Find the maximum among \mathbf { 1 , 2^{1/2} , 3^{1/3} , 4^{1/4} , ... } .

Discussion

Consider the function \mathbf { f(x) = x^{1/x} } . We employ standard techniques to compute the maxima.

Take logarithm on both sides we have \mathbf { \log f(x) = \frac{1}{x} \log x } . Next find out the derivative:

\mathbf {\frac {1}{f(x)} f'(x) = \frac{-1}{x^2} \log x + \frac{1}{x}\cdot\frac{1}{x} implies f'(x) = f(x) \cdot \frac{1}{x^2} (1 - \log x) }

Since \mathbf { f(x) = x^{1/x} } is always positive for positive x and so is \mathbf {\frac{1}{x^2}} sign of the derivative depends only on (1-logx). Hence the derivative is 0 at x = e (2.71 approximately), positive before that and negative after that. Hence the function has a maxima at x = e.

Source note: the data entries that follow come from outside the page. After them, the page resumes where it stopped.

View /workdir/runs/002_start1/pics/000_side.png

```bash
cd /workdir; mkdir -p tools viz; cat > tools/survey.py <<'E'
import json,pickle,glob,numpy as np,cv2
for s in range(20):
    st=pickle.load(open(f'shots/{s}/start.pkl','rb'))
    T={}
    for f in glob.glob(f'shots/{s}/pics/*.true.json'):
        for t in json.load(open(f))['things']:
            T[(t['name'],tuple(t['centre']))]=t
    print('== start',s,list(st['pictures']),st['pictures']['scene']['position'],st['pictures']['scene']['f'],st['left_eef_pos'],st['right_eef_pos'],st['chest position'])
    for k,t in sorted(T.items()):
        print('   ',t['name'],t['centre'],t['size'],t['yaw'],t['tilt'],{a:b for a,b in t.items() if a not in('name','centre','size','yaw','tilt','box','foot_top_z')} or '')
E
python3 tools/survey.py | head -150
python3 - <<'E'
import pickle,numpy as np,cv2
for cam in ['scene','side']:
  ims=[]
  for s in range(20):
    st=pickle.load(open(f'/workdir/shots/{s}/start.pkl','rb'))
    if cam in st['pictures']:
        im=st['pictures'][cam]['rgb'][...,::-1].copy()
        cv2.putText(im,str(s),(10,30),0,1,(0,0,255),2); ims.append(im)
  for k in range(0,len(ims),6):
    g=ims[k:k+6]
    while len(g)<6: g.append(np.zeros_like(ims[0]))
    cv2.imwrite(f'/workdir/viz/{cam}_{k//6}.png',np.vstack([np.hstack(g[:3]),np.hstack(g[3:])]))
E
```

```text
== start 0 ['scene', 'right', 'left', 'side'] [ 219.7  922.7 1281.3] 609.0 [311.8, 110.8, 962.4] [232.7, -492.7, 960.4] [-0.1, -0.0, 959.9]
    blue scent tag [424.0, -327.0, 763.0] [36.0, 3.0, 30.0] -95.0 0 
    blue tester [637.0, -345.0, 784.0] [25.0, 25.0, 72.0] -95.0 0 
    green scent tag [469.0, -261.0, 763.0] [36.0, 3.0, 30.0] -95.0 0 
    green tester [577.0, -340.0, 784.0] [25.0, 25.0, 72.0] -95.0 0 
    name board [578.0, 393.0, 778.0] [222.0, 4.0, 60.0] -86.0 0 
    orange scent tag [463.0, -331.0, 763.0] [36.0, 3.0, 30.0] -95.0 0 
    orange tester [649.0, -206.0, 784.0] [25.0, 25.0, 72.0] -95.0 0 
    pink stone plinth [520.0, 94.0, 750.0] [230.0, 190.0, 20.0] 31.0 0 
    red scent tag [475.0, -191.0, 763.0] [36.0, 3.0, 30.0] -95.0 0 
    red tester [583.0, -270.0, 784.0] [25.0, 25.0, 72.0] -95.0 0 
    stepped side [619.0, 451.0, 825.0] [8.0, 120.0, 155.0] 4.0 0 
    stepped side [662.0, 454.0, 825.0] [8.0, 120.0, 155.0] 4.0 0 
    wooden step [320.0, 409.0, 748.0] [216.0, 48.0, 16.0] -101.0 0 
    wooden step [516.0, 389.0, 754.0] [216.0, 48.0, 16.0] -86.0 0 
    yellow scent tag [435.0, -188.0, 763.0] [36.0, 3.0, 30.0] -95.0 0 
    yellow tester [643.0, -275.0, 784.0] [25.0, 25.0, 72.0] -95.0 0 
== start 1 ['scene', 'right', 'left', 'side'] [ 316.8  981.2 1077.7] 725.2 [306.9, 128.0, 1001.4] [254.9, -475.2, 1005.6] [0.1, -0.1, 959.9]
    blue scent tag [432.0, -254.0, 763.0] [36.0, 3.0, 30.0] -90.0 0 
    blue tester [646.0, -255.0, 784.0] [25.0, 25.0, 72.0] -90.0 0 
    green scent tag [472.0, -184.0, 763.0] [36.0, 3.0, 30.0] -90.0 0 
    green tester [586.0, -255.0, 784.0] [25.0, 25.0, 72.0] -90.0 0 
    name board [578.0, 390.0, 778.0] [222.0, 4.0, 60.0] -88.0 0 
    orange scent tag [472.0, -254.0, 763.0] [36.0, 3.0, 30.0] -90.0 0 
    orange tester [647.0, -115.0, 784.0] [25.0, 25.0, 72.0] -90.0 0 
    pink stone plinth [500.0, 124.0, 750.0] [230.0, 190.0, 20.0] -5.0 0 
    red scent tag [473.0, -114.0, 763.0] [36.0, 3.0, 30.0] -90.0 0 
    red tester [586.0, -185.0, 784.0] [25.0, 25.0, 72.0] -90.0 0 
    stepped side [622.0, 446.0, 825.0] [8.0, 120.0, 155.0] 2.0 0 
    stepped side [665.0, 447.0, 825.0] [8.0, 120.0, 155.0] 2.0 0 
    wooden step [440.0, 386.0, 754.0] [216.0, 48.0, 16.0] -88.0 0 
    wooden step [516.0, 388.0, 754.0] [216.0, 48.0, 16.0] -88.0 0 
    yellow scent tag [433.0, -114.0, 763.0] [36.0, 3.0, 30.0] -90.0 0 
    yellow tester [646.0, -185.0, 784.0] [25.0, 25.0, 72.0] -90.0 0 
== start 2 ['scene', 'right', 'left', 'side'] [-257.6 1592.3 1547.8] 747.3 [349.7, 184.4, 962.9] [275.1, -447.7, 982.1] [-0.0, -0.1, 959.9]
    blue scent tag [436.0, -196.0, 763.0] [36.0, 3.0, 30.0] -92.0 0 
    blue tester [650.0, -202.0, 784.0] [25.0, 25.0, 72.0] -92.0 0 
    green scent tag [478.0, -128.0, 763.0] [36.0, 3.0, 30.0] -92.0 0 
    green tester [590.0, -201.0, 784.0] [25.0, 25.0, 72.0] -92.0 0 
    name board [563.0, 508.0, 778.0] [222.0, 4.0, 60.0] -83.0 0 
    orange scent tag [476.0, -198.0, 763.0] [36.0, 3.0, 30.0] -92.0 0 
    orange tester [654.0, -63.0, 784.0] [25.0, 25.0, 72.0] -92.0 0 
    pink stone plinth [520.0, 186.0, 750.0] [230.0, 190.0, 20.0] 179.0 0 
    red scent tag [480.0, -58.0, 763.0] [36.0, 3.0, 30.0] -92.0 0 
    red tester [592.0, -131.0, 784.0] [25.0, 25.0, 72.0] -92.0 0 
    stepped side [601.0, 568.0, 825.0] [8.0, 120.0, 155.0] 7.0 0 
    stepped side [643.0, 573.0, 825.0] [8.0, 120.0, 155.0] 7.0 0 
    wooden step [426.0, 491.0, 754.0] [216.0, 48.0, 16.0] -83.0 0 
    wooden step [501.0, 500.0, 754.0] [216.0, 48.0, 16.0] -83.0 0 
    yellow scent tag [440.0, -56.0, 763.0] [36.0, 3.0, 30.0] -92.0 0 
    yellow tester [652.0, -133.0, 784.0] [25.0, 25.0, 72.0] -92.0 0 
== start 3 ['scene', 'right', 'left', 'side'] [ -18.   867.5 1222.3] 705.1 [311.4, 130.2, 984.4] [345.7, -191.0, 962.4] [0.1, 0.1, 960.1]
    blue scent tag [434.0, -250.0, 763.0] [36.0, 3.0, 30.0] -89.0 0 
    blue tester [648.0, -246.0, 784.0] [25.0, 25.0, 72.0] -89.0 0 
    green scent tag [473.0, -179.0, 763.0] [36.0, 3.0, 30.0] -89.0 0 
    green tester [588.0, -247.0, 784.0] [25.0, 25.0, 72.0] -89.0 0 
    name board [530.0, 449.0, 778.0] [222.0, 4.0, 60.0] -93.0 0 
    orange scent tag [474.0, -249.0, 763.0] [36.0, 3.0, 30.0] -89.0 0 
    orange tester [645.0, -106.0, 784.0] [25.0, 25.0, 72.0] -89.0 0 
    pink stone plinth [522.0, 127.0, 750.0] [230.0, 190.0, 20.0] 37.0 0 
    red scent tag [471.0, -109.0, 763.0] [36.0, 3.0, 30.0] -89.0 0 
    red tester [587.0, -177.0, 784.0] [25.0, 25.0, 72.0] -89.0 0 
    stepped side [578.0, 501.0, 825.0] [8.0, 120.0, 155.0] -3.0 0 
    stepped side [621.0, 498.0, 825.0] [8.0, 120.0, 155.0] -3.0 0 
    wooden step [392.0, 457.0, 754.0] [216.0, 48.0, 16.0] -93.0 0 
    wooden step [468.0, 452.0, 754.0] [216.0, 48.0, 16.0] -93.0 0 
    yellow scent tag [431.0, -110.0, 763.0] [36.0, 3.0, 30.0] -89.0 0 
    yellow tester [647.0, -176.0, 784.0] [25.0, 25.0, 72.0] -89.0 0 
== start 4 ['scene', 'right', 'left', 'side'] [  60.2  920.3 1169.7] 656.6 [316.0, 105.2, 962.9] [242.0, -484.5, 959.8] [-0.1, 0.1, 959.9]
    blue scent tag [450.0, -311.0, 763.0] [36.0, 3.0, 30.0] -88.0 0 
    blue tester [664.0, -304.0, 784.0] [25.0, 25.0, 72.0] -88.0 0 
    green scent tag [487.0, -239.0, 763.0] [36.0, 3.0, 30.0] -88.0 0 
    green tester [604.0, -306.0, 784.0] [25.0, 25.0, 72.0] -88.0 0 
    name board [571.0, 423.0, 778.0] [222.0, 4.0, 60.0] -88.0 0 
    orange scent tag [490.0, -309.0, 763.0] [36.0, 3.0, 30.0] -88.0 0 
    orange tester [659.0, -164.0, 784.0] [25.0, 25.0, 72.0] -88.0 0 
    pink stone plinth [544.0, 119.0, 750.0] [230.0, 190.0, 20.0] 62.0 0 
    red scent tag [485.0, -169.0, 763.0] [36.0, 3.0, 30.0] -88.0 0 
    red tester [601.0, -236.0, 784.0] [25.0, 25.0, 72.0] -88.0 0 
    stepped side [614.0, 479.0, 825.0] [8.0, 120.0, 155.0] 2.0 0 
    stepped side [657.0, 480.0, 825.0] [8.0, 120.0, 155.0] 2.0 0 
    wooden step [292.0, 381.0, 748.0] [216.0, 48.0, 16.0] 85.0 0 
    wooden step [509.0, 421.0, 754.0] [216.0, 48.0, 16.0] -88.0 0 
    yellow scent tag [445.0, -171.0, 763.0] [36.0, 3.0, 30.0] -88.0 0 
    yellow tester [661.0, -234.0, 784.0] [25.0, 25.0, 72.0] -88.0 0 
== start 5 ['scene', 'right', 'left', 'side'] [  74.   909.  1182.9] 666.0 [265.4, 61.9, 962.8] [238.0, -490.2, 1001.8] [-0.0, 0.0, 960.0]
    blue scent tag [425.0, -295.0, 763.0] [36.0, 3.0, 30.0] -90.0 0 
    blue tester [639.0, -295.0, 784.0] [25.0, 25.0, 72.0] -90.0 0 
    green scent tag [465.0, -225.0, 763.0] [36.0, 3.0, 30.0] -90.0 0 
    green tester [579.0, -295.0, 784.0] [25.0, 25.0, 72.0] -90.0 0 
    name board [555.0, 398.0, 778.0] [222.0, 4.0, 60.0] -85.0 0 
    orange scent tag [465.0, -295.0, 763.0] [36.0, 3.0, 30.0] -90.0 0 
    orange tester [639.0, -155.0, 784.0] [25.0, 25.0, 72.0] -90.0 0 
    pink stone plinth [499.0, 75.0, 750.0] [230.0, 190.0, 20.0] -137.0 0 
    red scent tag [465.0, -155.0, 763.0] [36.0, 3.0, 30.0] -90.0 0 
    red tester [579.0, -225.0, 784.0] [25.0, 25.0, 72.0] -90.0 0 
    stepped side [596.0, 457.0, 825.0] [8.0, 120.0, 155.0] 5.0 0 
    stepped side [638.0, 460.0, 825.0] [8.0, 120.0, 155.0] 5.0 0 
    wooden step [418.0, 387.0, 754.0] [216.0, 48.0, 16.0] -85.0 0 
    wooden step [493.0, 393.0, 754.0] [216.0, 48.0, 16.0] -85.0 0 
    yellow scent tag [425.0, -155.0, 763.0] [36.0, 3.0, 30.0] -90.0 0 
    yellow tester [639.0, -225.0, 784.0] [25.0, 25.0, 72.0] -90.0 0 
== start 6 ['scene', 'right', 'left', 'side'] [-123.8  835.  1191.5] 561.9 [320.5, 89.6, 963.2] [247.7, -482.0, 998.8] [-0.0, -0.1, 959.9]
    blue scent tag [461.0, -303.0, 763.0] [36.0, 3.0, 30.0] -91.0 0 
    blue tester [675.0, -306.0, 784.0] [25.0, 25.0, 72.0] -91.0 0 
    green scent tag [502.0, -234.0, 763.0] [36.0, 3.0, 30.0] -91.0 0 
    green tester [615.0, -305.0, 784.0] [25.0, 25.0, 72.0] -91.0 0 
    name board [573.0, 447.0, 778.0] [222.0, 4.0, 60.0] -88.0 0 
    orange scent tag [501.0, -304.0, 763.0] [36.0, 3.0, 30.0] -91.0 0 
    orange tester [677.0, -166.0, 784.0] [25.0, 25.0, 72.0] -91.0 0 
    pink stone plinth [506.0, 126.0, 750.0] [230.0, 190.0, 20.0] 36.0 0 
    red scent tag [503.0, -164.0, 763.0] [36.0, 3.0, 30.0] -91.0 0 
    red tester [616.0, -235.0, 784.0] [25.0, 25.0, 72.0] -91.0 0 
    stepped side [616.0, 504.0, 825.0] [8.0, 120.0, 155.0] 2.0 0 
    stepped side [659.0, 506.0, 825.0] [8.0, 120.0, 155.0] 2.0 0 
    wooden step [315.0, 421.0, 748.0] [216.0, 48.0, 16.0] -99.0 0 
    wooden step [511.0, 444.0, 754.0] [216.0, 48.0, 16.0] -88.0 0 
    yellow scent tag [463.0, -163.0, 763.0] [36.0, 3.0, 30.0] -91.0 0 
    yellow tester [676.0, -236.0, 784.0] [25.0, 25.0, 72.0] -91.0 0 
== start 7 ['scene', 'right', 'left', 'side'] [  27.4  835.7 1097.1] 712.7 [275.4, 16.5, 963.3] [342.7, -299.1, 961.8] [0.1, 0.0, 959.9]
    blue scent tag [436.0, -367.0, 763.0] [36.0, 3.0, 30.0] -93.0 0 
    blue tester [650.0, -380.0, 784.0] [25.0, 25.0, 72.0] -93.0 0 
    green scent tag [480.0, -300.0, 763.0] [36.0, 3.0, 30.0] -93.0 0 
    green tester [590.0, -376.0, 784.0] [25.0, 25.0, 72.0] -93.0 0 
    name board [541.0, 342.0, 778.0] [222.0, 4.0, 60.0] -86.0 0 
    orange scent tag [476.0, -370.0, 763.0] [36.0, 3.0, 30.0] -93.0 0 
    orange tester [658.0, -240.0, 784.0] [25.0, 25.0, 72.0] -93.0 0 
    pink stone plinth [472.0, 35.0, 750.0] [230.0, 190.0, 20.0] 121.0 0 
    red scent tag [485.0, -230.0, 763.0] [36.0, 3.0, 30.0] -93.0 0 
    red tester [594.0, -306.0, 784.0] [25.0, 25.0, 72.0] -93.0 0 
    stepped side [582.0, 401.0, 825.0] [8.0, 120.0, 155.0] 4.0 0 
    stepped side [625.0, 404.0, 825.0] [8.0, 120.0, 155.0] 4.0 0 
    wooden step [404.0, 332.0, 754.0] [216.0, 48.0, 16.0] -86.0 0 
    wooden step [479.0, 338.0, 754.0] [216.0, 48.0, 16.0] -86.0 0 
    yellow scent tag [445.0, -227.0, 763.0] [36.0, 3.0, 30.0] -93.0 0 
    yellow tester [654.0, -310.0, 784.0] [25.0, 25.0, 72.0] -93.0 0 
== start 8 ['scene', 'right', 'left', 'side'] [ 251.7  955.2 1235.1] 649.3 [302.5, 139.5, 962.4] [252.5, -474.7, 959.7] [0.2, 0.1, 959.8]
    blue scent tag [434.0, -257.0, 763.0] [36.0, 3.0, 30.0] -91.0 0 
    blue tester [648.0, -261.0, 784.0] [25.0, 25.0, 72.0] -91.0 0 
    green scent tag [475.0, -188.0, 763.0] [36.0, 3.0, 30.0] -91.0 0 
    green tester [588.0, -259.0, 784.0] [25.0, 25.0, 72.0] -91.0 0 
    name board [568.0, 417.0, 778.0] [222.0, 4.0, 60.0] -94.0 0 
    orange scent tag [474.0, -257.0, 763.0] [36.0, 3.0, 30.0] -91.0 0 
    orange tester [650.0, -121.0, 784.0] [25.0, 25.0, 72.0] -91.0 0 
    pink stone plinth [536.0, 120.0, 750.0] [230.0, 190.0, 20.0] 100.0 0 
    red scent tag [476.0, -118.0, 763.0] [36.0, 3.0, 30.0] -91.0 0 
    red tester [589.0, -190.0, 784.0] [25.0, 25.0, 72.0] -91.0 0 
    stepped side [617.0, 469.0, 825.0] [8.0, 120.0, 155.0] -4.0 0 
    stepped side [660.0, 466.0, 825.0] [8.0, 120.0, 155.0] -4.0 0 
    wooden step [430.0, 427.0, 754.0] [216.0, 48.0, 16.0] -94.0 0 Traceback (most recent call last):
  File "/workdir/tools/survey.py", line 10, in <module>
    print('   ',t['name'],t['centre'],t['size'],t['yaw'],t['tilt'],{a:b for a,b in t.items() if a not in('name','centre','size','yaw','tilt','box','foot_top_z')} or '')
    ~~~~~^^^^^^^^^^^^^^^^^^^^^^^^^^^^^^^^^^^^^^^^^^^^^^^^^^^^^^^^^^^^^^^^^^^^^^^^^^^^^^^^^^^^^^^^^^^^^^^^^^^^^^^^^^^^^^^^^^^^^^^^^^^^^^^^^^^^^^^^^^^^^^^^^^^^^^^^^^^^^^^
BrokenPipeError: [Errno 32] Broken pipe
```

We check the values at x=2 and x=3 and easy computations show that \mathbf { 3^{1/3} > 2^{1/2} }. Hence \mathbf {3^{1/3} } is the largest value.

Special Note

One may ask for a non calculus proof of this problem. The basic idea is to understand that the inequality
\mathbf { n^{1/n} > (n+1)^{1/n+1}\Rightarrow n^{n+1} > (n+1)^n \Rightarrow n\cdot n^n > (n+1)^n \\ \Rightarrow n > \frac{(n+1)^n}{n^n}\Rightarrow n > (1+ \frac{1}{n})^n }

It is easy to show that the quantity \mathbf { (1+ \frac{1}{n})^n } lies within 2 and 3 for all values of n. Hence the inequality \mathbf {n > (1+ \frac{1}{n})^n } is true for n > 3. The result follows.